Il bagolaro è  specie frugale e pioniera, che ha meritato addirittura il nome di spaccasassi, e non serve spiegare perchè. Più divertente è pensare che Linneo lo chiamò australis e non perchè provenga all’altro emisfero, ma soltanto perchè abitava le regioni del sud. Il nome comune invece deriva dalle sue bacche, piccole drupe gialline che virano al nero.
Eccole quasi mature su questo esemplare che cresce  nel greto del torrente Bisagno, già appetibili per gli uccellini di passaggio. Il greto è ancora piuttosto asciutto, anche se la minaccia delle sue piene già incombe, e l’albero allunga nel sole le sue lucide, libere fronde. Finalmente un bagolaro felice.

 

Il Bisagno, prima della pioggia

In attesa delle rovinose piene che sempre contraddistinguono la stagione autunnale e non solo, il greto del Bisagno viene sistematicamente ripulito non solo di carcasse e rifiuti della civiltà, ma anche di ciò che vi cresce, libero e spontaneo, un po’ troppo esuberante. Senza acqua diventa una strada grigia, ma velocemente ripopolata dalle frasche. Con il passare degli anni però, e gli studiosi di erbe pioniere potranno spiegarci perchè, le varietà di piante che crescono e prosperano nella ghiaia appena inumidita sono sempre meno diversificate.

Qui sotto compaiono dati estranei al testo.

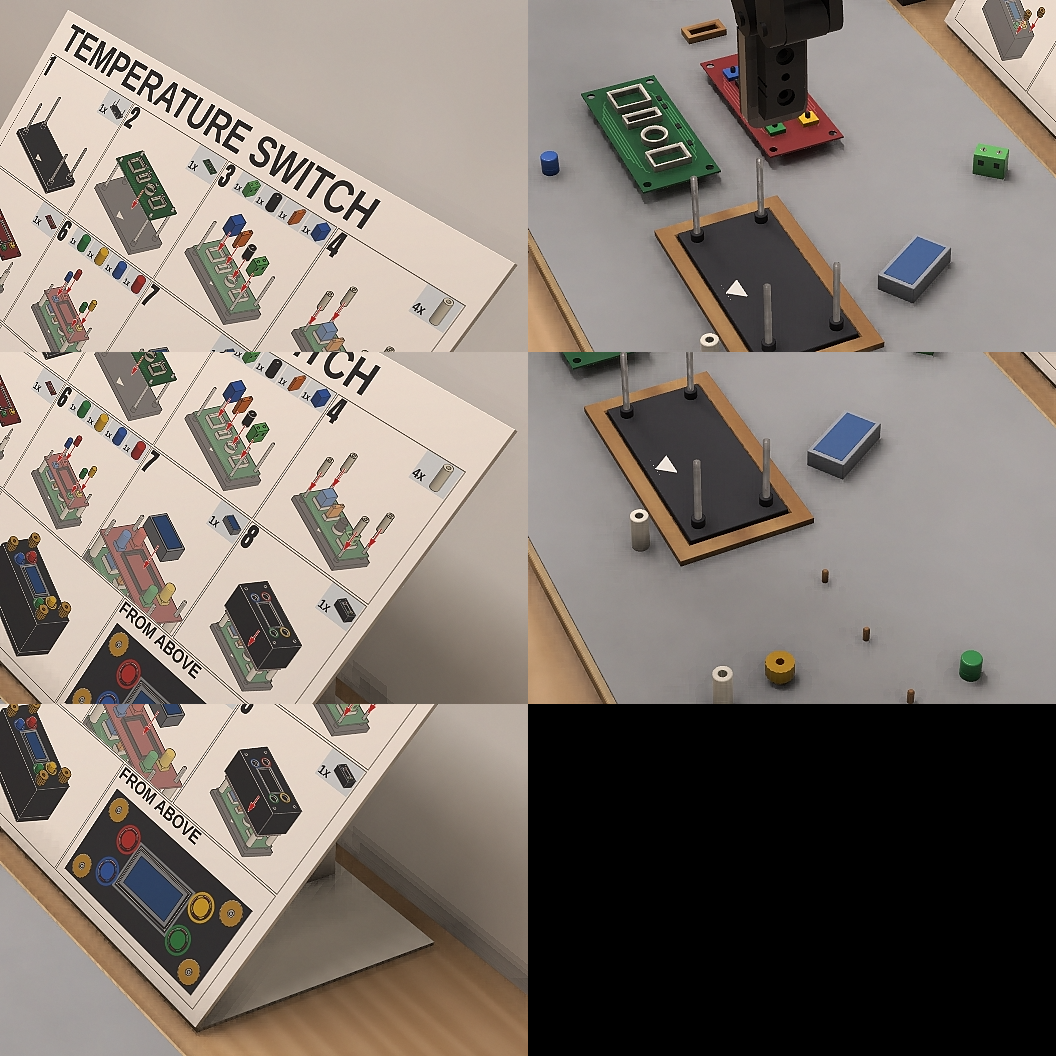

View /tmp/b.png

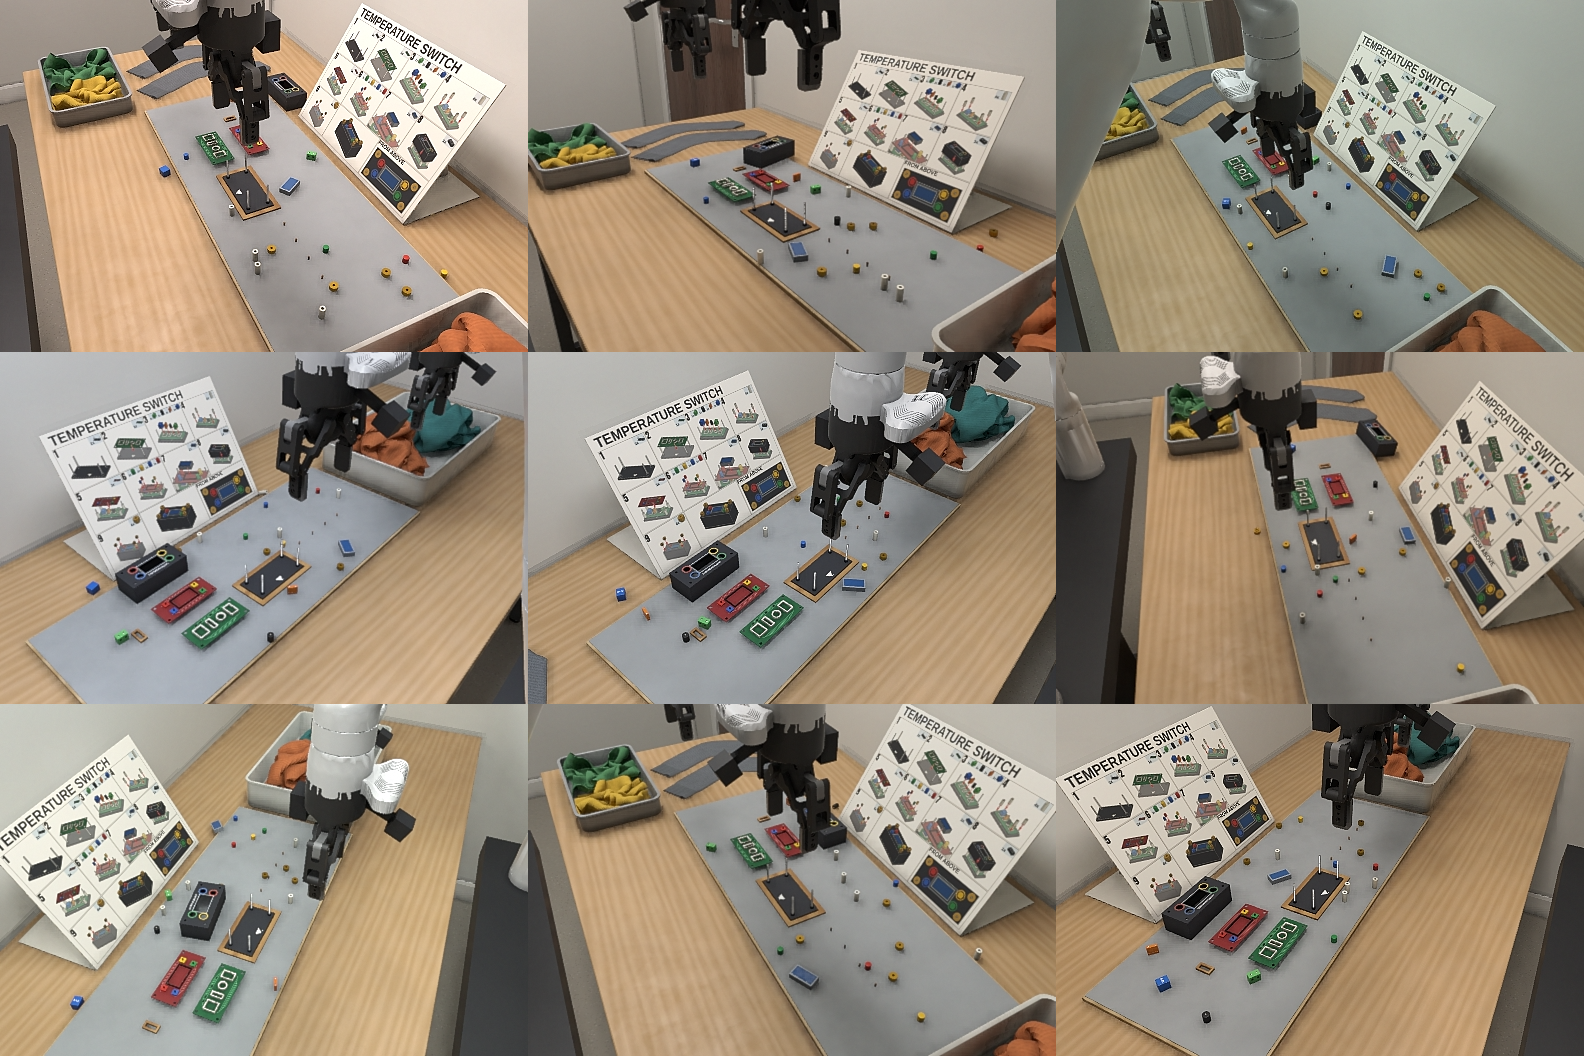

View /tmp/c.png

All’inizio dell’autunno, l’inula, Dittrichia viscosa, la fa da padrona e colora di giallo intenso ogni angolo, arrivando anche a oscurare il morbido violetto della Buddleja. Ci sono altri fiori nascosti nel fogliame disordinato, saponaria (vedi 1 agosto 2009) certamente, e qualche malcapitata bella di notte (Mirabilis jalapa, vedi 18 settembre 2009), sfuggita da qualche giardino.

Xanthium strumarium

Xanthium strumarium

Ha larghe foglie palmate la nappola minore (Xanthium strumarium), cosidetta perchè i suoi frutti spinosi sono di dimensioni più piccole di quelli di Xanthium italicum, nappola italiana. E’ una pianta ruderale, pioniera, di nessuna utilità, nè avvenenza. Solo una bella macchia di verde sul grigiore polveroso del pietrisco. (Ma in Sardegna, nel distretto di Sarrubus, una specie affine, Xanthium spinosum, veniva impiegata dalla medicina tradizionale per curare la diarrea).

Persicaria maculosa

Persicaria maculosa

Poco più in là è fiorita la persicaria (Persicaria maculosa, vedi 13 agosto 2009), con le sue spighe rosa. Lei infestante irriducibile, abitatrice dei bassifondi, parente povera e sfrontata di specie nobili come la bistorta (Bistorta officinalis) e appetitose come il grano saraceno (Fagopyrum esculentum).